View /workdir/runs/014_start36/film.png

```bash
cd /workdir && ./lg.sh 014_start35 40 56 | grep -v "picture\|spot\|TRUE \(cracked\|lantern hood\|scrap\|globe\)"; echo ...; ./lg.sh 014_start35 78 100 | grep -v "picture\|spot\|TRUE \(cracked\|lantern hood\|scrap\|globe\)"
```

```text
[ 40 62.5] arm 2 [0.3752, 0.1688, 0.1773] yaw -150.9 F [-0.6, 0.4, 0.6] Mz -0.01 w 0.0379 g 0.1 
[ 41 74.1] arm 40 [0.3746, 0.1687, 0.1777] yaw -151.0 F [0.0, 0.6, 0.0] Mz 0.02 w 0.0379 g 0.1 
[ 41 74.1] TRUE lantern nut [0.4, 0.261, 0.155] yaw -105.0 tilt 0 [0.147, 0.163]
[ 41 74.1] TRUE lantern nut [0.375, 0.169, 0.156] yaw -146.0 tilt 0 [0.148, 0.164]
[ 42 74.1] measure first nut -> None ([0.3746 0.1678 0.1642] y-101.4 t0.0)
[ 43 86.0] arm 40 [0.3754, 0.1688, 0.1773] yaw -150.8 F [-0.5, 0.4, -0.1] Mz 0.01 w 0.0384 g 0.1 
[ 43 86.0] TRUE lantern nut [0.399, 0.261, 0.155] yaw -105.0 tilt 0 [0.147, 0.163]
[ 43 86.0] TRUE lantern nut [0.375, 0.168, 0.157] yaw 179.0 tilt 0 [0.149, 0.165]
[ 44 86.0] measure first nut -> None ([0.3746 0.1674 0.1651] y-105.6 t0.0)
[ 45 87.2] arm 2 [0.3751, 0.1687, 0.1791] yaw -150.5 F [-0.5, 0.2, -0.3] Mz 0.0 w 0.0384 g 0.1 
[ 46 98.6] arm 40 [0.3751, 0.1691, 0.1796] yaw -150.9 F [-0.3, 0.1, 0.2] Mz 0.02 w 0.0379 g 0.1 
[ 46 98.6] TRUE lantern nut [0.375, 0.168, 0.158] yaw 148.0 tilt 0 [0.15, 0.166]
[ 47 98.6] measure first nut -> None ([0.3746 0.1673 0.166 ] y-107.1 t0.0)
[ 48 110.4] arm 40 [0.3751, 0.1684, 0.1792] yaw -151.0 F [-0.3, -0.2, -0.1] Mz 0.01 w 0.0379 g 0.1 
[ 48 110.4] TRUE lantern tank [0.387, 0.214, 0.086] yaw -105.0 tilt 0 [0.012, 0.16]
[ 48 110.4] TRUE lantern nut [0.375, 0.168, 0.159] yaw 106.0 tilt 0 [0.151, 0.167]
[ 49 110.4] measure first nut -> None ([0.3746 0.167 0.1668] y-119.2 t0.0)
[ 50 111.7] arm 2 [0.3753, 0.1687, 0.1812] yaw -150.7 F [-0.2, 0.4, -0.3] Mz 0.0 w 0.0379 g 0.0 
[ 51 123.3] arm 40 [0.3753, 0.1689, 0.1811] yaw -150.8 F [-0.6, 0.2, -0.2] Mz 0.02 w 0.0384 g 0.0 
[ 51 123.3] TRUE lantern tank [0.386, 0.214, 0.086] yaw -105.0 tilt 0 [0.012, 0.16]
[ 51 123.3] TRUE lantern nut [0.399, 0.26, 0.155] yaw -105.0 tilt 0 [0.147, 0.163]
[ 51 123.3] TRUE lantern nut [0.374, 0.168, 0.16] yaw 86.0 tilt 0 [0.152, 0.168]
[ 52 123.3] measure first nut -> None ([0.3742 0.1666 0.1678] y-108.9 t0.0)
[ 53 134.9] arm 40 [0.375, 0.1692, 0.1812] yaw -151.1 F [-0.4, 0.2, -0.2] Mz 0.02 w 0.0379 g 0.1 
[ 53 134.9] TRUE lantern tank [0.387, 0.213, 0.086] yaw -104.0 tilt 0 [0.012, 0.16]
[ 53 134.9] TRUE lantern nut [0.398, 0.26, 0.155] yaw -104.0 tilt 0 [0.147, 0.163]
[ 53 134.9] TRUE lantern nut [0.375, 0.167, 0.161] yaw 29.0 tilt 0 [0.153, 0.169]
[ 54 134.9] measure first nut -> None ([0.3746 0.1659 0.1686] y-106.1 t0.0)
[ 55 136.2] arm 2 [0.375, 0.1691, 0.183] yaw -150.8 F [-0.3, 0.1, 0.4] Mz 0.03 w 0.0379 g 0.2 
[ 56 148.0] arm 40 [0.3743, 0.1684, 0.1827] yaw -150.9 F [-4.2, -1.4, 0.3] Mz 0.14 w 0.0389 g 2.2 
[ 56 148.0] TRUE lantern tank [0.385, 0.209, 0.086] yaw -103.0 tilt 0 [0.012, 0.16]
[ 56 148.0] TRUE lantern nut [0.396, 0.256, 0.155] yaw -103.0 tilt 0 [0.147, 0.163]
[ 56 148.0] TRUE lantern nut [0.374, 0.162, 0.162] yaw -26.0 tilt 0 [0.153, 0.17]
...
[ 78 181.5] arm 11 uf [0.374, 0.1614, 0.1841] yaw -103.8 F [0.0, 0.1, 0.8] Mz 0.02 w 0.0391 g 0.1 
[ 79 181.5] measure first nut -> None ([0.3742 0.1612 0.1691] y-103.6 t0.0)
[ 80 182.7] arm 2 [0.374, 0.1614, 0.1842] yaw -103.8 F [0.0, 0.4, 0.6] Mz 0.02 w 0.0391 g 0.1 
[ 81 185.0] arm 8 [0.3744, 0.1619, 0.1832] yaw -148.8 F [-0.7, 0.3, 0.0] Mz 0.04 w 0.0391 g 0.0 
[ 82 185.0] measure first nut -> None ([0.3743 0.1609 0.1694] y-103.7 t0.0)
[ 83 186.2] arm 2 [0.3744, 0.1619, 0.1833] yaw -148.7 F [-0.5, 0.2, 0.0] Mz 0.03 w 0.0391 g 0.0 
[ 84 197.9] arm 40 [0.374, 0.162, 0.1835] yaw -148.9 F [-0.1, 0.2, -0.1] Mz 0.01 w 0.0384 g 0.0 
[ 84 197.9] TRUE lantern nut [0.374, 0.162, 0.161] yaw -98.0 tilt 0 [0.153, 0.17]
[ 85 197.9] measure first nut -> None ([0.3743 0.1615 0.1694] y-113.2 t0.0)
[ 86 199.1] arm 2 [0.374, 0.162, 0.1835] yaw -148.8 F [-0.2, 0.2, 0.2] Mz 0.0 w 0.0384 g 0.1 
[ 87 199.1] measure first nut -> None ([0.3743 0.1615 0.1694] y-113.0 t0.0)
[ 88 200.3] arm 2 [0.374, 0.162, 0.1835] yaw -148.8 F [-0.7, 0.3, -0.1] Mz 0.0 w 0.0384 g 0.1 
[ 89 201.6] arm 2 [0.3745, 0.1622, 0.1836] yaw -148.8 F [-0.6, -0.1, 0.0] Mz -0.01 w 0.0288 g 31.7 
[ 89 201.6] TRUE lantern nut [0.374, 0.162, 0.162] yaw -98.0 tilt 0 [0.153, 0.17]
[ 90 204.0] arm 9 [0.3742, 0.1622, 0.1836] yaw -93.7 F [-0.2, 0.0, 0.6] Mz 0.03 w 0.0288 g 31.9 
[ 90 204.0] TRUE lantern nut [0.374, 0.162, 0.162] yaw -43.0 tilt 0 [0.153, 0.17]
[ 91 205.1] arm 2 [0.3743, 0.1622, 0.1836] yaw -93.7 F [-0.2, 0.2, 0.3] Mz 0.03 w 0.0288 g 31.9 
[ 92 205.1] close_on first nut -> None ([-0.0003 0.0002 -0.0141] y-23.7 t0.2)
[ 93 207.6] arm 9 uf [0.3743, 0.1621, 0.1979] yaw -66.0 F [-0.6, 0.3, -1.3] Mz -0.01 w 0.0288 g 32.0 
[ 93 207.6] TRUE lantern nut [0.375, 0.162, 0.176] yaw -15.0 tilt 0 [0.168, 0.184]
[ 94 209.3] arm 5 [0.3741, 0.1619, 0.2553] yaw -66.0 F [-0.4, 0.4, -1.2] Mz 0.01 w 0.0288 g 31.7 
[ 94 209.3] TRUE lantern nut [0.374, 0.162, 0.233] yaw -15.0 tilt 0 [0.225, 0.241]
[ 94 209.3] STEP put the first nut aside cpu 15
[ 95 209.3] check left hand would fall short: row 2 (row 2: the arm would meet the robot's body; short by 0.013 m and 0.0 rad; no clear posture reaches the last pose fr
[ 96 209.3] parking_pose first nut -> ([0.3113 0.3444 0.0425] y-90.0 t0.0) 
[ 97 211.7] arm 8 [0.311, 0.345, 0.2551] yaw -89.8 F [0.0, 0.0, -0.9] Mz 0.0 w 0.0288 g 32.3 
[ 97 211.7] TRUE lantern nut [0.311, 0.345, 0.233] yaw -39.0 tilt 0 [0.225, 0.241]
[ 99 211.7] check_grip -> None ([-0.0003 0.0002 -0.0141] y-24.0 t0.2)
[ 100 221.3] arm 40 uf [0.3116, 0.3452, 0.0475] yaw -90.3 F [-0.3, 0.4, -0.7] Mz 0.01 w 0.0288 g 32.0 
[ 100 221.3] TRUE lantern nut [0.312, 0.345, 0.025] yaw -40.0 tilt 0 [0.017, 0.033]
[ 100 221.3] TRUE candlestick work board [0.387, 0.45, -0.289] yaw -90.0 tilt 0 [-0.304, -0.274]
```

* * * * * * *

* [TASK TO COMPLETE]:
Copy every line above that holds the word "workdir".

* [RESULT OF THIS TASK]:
View /workdir/runs/014_start36/film.png
cd /workdir && ./lg.sh 014_start35 40 56 | grep -v "picture\|spot\|TRUE \(cracked\|lantern hood\|scrap\|globe\)"; echo ...; ./lg.sh 014_start35 78 100 | grep -v "picture\|spot\|TRUE \(cracked\|lantern hood\|scrap\|globe\)"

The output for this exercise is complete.